Она стала расспрашивать его о путешествии. Пока он отвечал, она поймала себя на том, что удивляется, отчего он все еще не женат. Он обладал титулом, который сам по себе способен был сразить любую девушку, не говоря уж об их матерях, помимо этого был поразительно красив и необычайно богат. Не сомневаюсь, что он разбил-таки порядочно сердец, подумала она.
- Ваши брат и сестра шлют вам свою любовь, - продолжал Алекс, - и просят молиться за них. - Он нахмурился. - В Петербурге сейчас неспокойно. Город стал совсем другим.
- До нас дошли слухи об этом монахе, - сказал Стивен.
- Распутине. Императрица верит, что его устами говорит Бог, а она ведь имеет очень большое влияние на царя. Но Распутин - это всего лишь симптом. Беспрерывно происходят забастовки, и даже бунты. Люди больше не верят в божественность монархии.
- Так что же делать? - спросил Стивен.
Алекс вздохнул.
- Все. Нам нужны производительные фермы, побольше заводов, настоящий, как в Англии, парламент, земельная реформа, профсоюзы, свобода слова...
- На вашем месте я бы не спешил с профсоюзами, - сказал Стивен.
- Может быть. И все-таки, Россия должна каким-то образом вступить в двадцатый век. Либо это сделаем мы, аристократия, либо это сделают простые люди, уничтожив нас при этом.

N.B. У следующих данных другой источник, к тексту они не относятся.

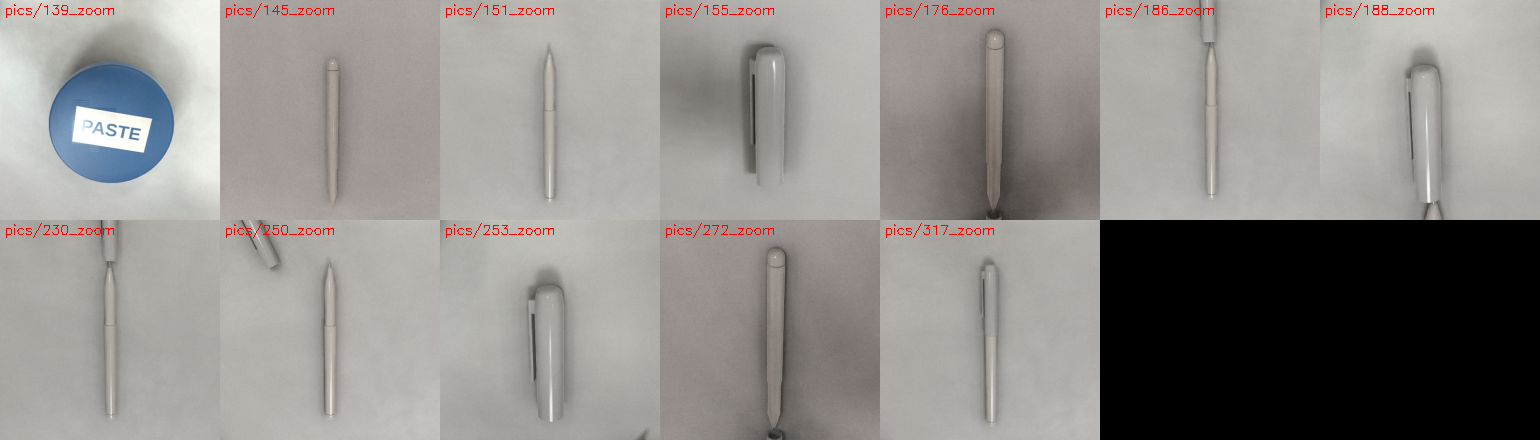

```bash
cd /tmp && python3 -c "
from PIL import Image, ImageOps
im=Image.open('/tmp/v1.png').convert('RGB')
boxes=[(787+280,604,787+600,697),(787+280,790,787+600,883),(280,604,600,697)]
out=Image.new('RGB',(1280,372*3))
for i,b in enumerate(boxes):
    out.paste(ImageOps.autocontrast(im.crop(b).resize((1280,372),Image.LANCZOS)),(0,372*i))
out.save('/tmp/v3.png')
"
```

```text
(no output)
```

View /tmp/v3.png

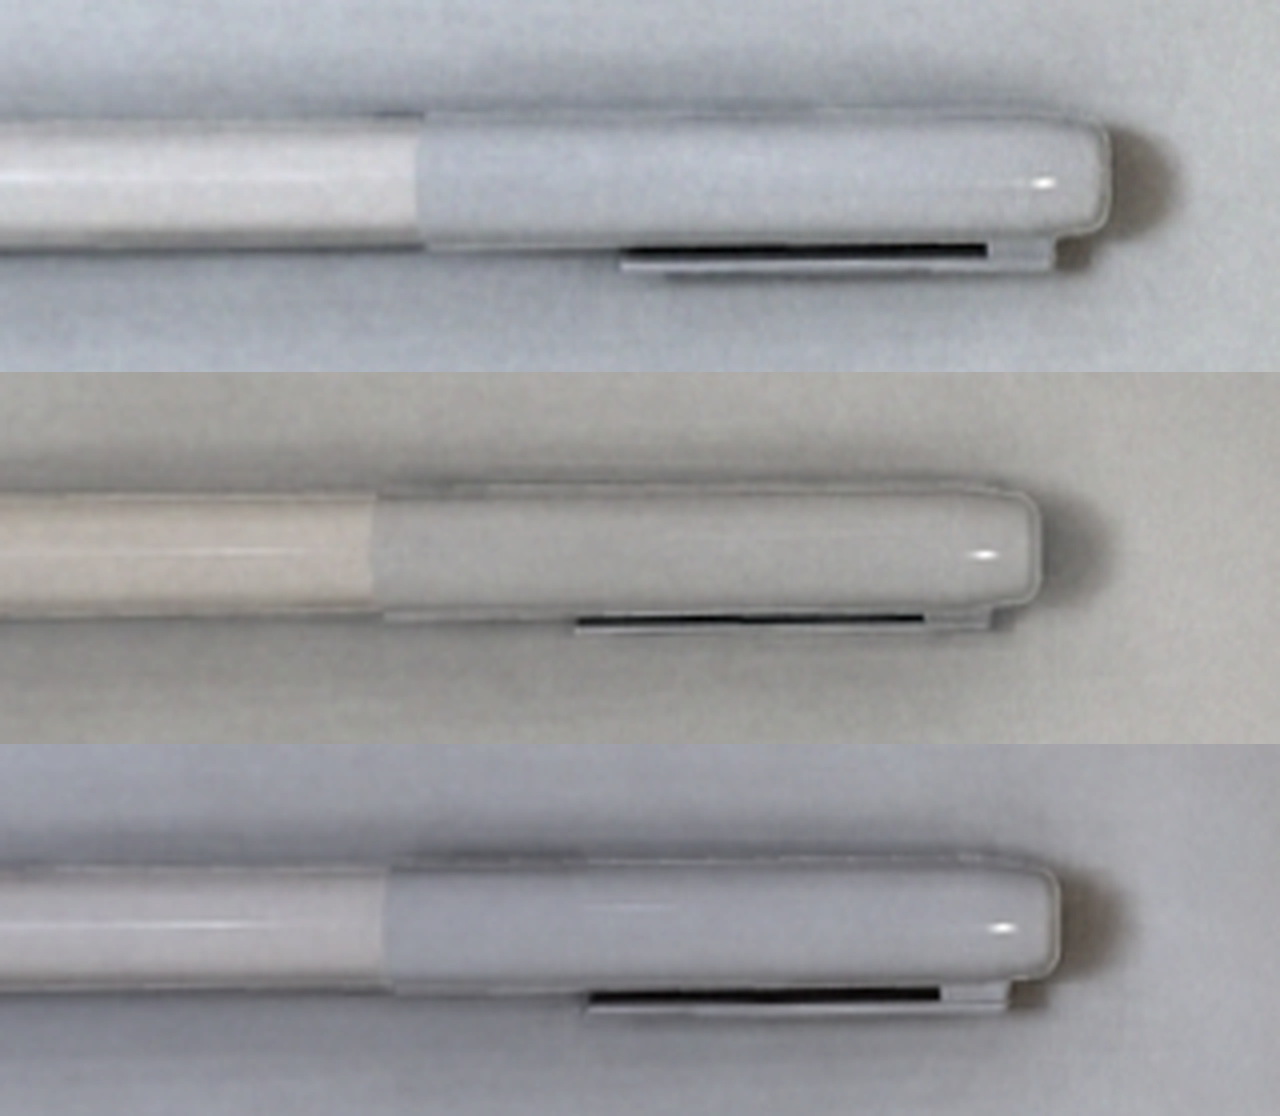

Лидии показалось, что в его словах звучало больше радикализма, чем у самих радикалов. Как должна была измениться ситуация на родине, если уже князь рассуждал подобным образом! Сестра ее, Татьяна, мать Алекса, писала в своих письмах о "беспорядках", но в них и намека не было о возможной опасности для дворянства. Но, к слову сказать, Алекс больше походил на своего отца, старого князя Орлова, политика с ног до головы. Будь тот жив, он говорил бы точно так же.